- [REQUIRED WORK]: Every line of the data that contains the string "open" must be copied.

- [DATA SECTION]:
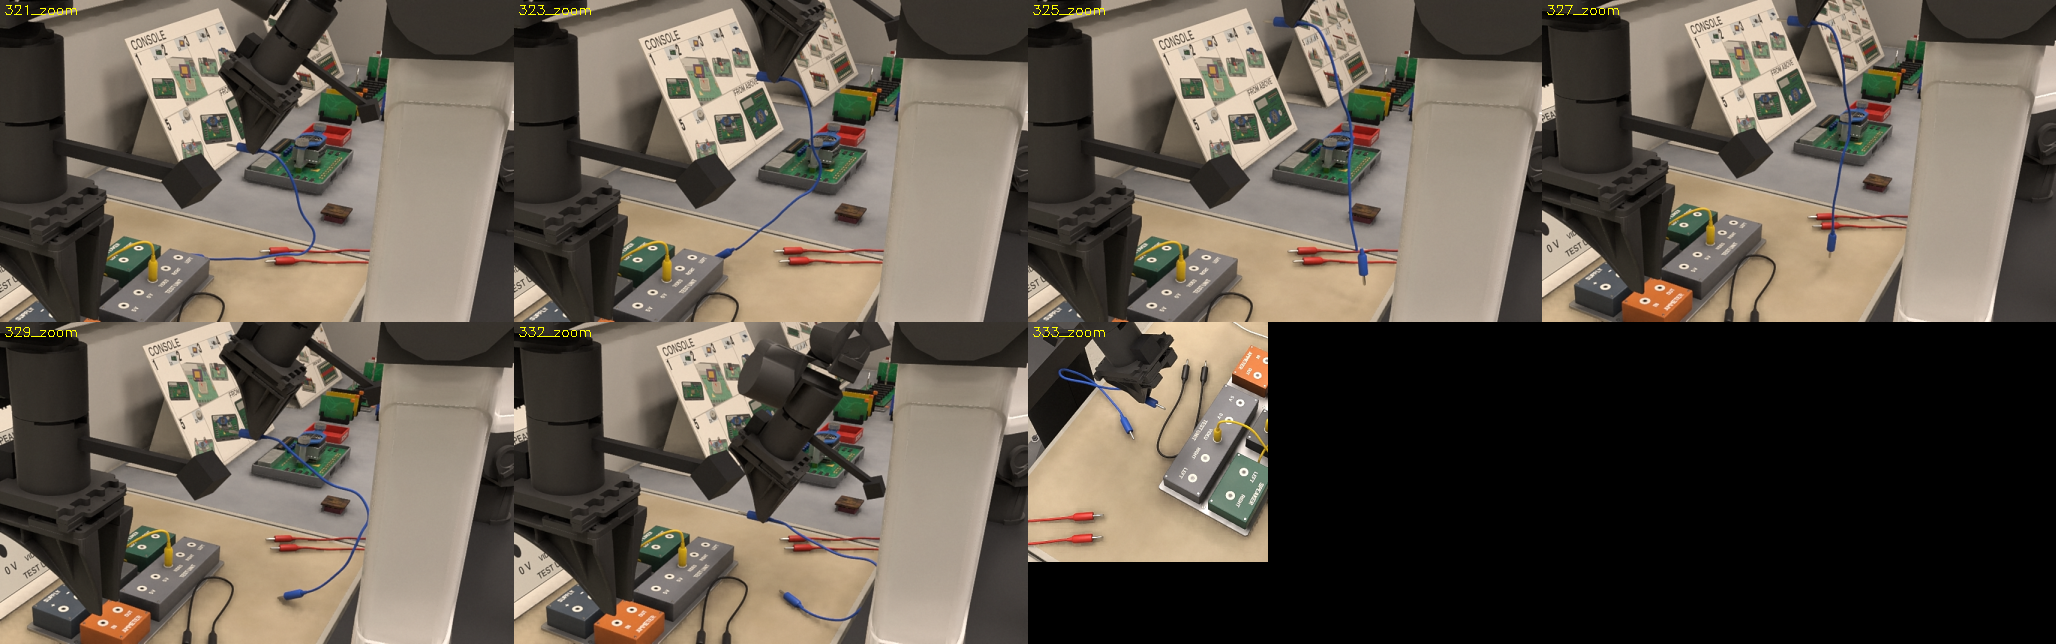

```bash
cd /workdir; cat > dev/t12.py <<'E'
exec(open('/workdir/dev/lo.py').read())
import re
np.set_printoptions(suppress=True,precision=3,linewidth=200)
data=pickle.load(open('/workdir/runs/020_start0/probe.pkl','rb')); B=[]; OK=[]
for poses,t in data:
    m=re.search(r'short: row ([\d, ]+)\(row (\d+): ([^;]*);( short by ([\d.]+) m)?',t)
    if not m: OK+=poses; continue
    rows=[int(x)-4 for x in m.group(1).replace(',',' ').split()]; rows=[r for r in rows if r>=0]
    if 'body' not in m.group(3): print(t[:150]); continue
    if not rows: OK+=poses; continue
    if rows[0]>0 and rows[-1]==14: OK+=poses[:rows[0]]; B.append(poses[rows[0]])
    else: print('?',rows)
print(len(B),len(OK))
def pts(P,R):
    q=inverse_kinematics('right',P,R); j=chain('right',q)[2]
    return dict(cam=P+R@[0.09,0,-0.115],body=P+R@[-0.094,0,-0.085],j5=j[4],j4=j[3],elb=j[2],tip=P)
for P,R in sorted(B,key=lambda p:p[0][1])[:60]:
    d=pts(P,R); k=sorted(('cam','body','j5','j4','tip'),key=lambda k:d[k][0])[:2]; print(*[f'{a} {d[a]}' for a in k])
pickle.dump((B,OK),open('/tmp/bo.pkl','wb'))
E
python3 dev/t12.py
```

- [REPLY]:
exec(open('/workdir/dev/lo.py').read())
data=pickle.load(open('/workdir/runs/020_start0/probe.pkl','rb')); B=[]; OK=[]
pickle.dump((B,OK),open('/tmp/bo.pkl','wb'))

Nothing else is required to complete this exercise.